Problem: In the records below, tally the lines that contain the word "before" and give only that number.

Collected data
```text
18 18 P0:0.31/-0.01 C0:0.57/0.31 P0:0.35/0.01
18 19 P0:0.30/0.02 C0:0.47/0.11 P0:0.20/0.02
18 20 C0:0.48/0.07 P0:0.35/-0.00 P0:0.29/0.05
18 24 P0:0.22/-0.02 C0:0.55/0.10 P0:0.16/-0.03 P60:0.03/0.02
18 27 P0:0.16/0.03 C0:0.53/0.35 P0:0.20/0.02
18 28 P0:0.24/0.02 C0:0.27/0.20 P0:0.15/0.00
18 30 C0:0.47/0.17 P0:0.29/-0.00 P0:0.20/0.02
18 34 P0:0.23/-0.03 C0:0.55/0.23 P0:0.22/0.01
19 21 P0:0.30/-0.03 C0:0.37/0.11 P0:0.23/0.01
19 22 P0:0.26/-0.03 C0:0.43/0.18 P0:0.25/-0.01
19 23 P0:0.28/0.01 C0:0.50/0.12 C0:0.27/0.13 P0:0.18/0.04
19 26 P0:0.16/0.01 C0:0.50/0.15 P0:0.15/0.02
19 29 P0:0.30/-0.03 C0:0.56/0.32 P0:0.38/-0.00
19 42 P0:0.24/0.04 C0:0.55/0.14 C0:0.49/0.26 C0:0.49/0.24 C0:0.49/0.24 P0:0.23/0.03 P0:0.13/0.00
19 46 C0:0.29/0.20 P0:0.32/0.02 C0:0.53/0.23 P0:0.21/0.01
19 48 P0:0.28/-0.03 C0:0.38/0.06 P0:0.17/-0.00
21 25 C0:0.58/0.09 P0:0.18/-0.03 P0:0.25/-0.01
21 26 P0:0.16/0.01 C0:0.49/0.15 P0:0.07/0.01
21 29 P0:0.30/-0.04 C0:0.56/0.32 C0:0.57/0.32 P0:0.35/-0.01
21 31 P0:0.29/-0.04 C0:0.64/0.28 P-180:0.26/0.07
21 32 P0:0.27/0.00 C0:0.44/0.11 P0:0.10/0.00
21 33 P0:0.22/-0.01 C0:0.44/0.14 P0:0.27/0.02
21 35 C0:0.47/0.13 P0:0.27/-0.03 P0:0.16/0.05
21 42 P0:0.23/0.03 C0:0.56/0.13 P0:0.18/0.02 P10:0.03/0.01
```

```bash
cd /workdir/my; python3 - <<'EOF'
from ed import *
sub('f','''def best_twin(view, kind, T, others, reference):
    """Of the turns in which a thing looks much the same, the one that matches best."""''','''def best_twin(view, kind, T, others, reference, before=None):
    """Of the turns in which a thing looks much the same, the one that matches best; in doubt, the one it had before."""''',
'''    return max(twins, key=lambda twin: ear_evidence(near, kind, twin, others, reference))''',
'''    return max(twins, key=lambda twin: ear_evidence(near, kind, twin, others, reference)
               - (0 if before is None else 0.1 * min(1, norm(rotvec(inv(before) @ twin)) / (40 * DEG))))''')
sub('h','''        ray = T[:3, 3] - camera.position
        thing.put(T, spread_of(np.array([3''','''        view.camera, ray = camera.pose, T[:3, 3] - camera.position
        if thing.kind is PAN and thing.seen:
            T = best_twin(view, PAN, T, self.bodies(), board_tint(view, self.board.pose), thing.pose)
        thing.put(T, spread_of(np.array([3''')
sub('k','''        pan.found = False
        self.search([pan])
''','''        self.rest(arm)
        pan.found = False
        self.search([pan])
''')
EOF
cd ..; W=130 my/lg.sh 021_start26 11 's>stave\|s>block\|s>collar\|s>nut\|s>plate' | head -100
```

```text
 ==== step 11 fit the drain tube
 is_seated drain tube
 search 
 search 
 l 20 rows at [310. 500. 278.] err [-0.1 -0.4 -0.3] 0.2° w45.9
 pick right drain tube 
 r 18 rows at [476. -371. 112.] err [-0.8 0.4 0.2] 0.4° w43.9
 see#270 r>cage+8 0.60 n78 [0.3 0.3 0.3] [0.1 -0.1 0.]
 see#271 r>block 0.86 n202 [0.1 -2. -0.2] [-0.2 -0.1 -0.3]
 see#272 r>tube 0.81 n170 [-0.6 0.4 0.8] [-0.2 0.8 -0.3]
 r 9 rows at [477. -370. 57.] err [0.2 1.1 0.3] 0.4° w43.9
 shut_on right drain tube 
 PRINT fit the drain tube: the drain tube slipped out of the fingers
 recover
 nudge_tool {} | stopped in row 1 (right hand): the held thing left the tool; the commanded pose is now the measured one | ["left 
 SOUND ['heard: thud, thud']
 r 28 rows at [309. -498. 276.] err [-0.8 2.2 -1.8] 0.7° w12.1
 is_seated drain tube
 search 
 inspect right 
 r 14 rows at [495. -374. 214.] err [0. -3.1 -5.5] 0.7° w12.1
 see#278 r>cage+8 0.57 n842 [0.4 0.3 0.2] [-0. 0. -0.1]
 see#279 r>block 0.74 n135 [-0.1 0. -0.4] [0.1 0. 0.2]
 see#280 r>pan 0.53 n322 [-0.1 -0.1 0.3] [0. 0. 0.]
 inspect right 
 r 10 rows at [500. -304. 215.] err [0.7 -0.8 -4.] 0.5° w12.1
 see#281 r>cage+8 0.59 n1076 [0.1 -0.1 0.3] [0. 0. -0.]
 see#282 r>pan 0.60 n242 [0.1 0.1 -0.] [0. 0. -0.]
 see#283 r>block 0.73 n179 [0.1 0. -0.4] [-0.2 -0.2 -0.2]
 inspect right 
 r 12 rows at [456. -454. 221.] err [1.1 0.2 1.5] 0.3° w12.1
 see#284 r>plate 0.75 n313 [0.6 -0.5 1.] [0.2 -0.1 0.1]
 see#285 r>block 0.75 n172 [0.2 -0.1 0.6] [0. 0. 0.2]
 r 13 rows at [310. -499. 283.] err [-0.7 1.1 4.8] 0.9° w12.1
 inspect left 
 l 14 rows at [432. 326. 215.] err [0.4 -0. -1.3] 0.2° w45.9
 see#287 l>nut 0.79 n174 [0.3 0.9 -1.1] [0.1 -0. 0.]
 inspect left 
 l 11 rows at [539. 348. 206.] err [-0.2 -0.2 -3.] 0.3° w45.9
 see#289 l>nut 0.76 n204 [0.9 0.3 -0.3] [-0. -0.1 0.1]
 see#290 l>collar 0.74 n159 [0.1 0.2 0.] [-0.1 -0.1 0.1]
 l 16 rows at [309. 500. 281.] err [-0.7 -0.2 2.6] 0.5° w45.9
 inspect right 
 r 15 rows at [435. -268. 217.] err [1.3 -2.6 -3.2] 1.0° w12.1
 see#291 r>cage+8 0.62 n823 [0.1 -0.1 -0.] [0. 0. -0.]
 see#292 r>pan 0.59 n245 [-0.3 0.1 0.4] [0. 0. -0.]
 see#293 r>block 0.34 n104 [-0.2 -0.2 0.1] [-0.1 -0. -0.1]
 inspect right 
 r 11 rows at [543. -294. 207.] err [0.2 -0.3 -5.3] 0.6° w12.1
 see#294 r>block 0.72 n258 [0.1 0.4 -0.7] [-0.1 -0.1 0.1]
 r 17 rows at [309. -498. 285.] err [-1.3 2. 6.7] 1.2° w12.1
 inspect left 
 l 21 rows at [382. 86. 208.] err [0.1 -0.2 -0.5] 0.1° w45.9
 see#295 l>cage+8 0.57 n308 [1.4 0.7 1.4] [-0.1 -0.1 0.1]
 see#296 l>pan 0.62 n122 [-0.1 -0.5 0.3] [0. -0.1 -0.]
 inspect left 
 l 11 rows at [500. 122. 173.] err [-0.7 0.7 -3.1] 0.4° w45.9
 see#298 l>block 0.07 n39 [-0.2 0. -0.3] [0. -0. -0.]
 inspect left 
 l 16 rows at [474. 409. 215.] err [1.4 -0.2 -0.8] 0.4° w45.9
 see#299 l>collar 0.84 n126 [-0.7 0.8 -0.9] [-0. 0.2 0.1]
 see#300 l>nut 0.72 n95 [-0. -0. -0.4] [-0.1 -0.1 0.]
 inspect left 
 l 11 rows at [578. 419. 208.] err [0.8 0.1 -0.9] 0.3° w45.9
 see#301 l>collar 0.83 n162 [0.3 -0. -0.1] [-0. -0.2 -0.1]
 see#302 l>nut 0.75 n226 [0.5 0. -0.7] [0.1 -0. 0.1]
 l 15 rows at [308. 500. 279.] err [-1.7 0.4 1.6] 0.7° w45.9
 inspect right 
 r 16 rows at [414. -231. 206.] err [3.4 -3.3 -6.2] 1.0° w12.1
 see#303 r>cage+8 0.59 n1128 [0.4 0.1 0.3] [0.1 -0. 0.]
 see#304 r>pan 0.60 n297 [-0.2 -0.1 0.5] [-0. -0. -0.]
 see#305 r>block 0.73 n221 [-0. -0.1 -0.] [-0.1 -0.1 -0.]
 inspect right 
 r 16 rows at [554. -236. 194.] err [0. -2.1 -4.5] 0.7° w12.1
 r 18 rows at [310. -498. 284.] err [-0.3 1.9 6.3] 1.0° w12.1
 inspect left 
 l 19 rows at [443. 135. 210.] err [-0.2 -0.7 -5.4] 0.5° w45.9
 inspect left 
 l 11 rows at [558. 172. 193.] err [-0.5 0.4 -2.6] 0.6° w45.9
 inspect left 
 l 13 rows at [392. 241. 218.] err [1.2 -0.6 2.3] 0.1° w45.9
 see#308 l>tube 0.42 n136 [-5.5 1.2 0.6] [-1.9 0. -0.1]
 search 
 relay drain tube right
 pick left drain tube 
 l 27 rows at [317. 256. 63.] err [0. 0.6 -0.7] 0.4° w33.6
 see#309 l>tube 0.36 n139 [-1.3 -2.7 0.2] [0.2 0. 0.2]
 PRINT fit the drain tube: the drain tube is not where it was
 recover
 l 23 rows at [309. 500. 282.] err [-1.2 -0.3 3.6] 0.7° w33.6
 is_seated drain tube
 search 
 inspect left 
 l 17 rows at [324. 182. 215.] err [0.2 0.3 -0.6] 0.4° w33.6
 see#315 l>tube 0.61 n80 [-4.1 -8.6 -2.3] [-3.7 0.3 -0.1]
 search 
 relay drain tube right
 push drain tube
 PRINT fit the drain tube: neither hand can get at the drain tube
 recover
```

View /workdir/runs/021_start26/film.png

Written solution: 3